Additional factors that impact the development and/or grade of hypertension while using anti-VEGF therapy include a previous history of hypertension, the concurrent use of more than one anti-VEGF medication, as well as tumor type. It repeatedly has been reported that patients with mRCC treated with anti-angiogenic therapies have higher rates of hypertension than those patients with other tumor types, such as carcinomas of non-small cell lung, hepatocellular, and breast, due to frequent previous nephrectomy and baseline renal insufficiency. However, in a meta-analysis by Wu, et al, the risk of hypertension was similar in those patients treated for mRCC and those being treated for other malignancies [22]. The incidence of hypertension increases with the use of two anti-angiogenic medications concurrently. The combination of bevacizumab and sunitinib and that of bevacizumab and sorafenib in advanced solid tumors, including mRCC, resulted in rates of 92% and 67%, respectively [23, 24]. The first cycle of therapy with an anti-VEGF medication is usually when the majority of blood pressure elevations occur, including in those patients without a history of pre-existing cardiovascular disease [25].

Possible Mechanisms of Hypertension

Inhibition/downregulation of nitric oxide

VEGF is known to stimulate ECs to release NO (nitric oxide) via the upregulation of eNOS (endothelial nitric oxide synthase), as well as prostacyclin (PGI2), resulting in vasodilation, through the activation of the mitogen-activated protein kinase (MAPK) and phosphatidylinositol 3-kinase (PI3K) downstream pathways [4, 9, 2629]. This effect of VEGF has been shown to be mediated predominantly through VEGFR-2 (KDR) receptor binding and signaling [5, 30].

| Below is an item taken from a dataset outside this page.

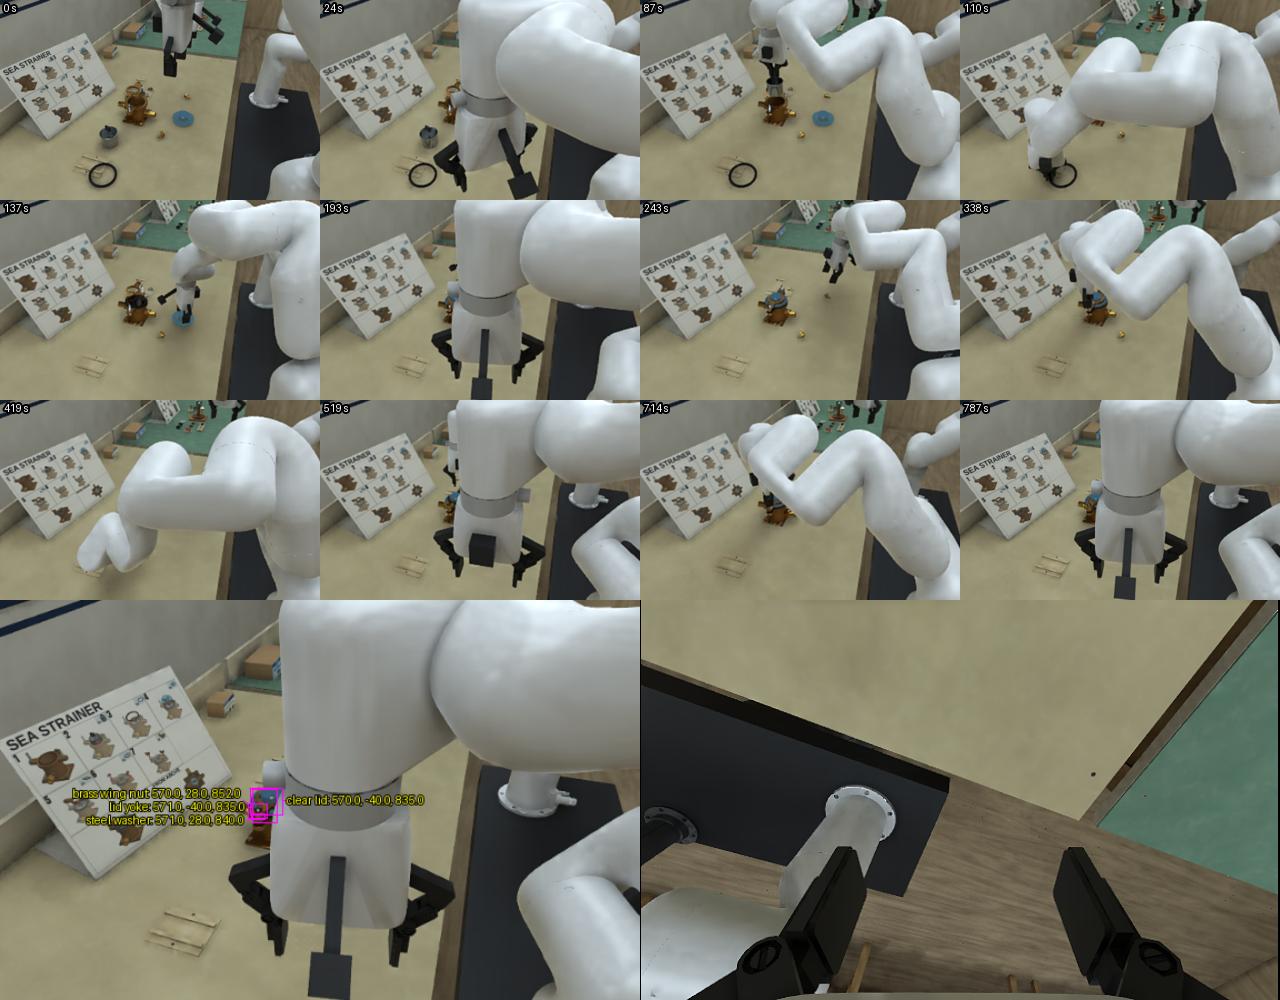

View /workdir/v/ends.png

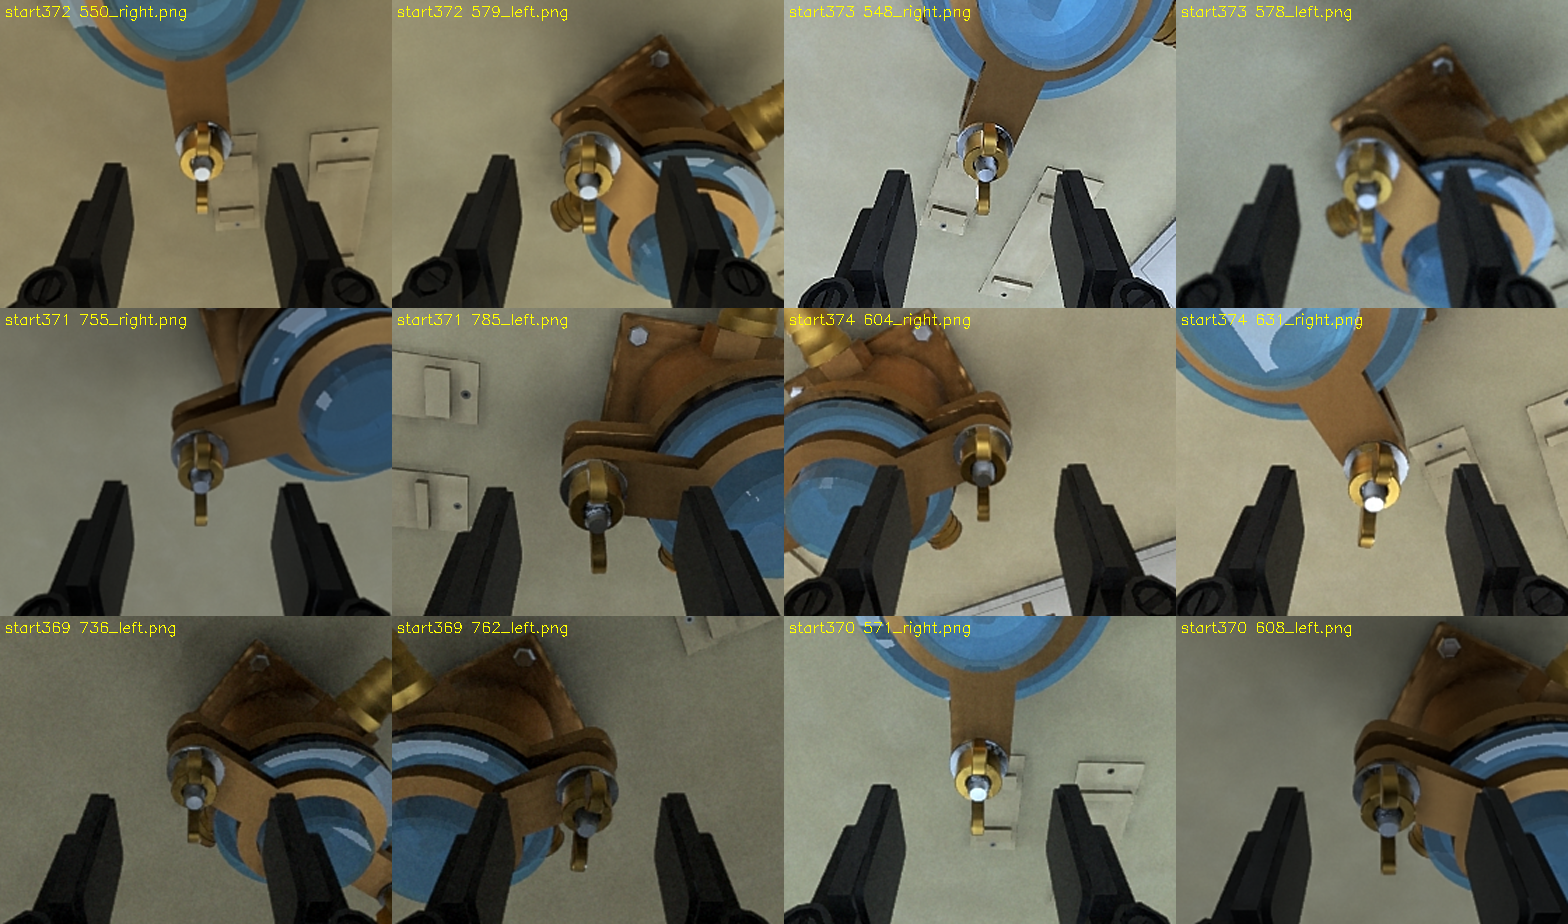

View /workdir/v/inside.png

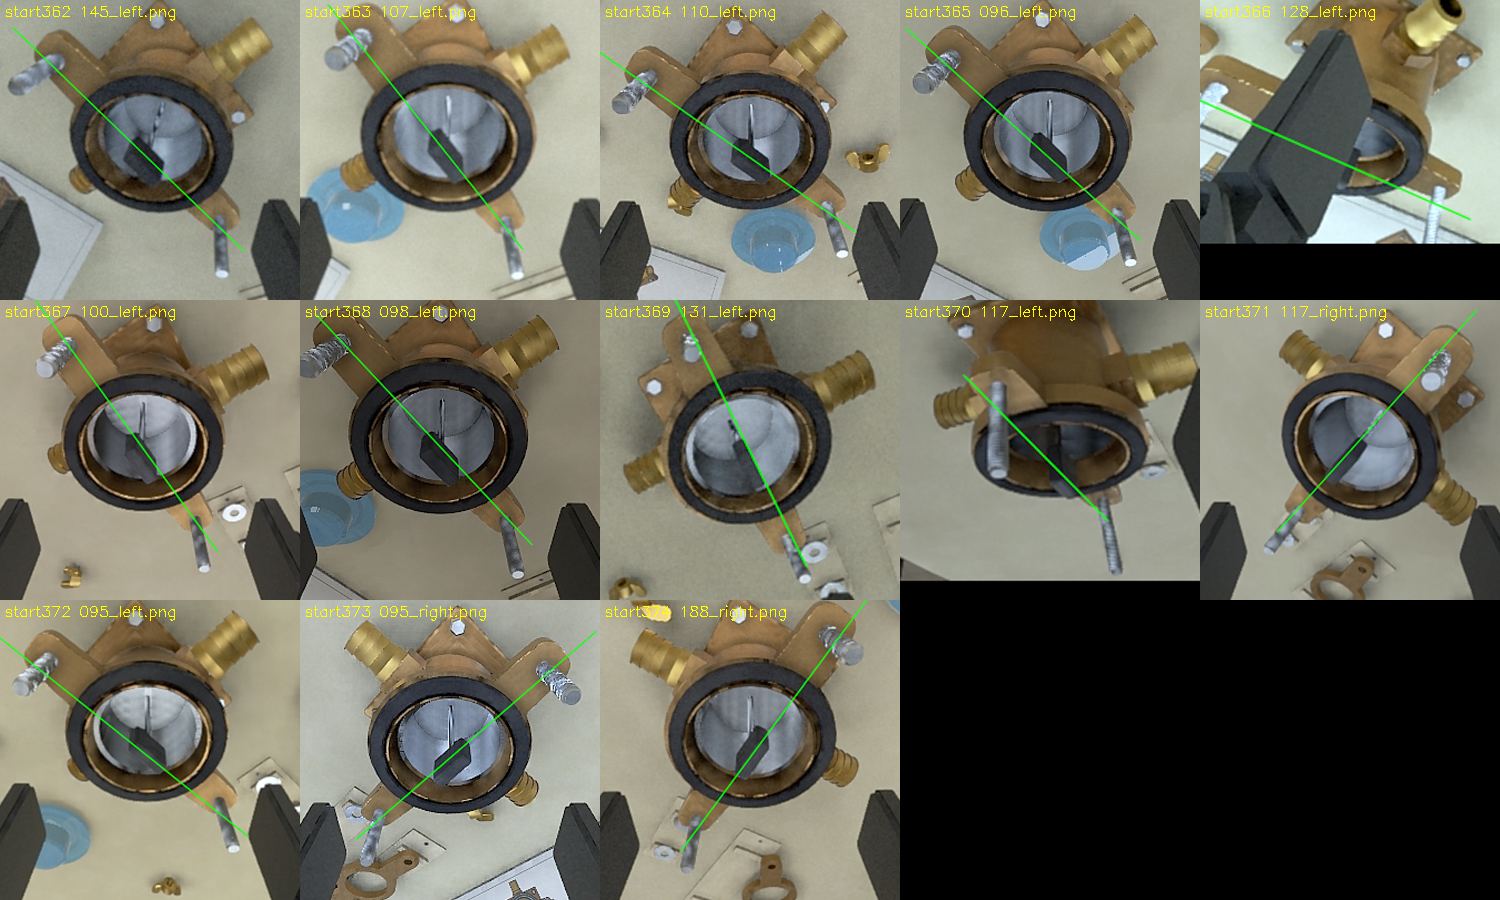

This role of VEGF in blood pressure control has been demonstrated in both pre-clinical and clinical studies, in which the infusion of VEGF has been shown to result a drop in blood pressure [30, 31]. The VIVA (VEGF in Ischemia for Vascular Angiogenesis) trial infused recombinant human VEGF, both intravenously and intra-coronary, producing dose-dependent drops in blood pressure, of up to 22% [31]. The antagonism of VEGF by anti-angiogenic therapies is, therefore, considered one of the major contributors to the development of hypertension, through vasoconstriction as a result of decreased NO.

NO also participates in tubuloglomerular feedback, pressure natriuresis and sodium balance, and thus decreased levels may lead to the development of hypertension through sodium retention and direct renal effects [32, 33].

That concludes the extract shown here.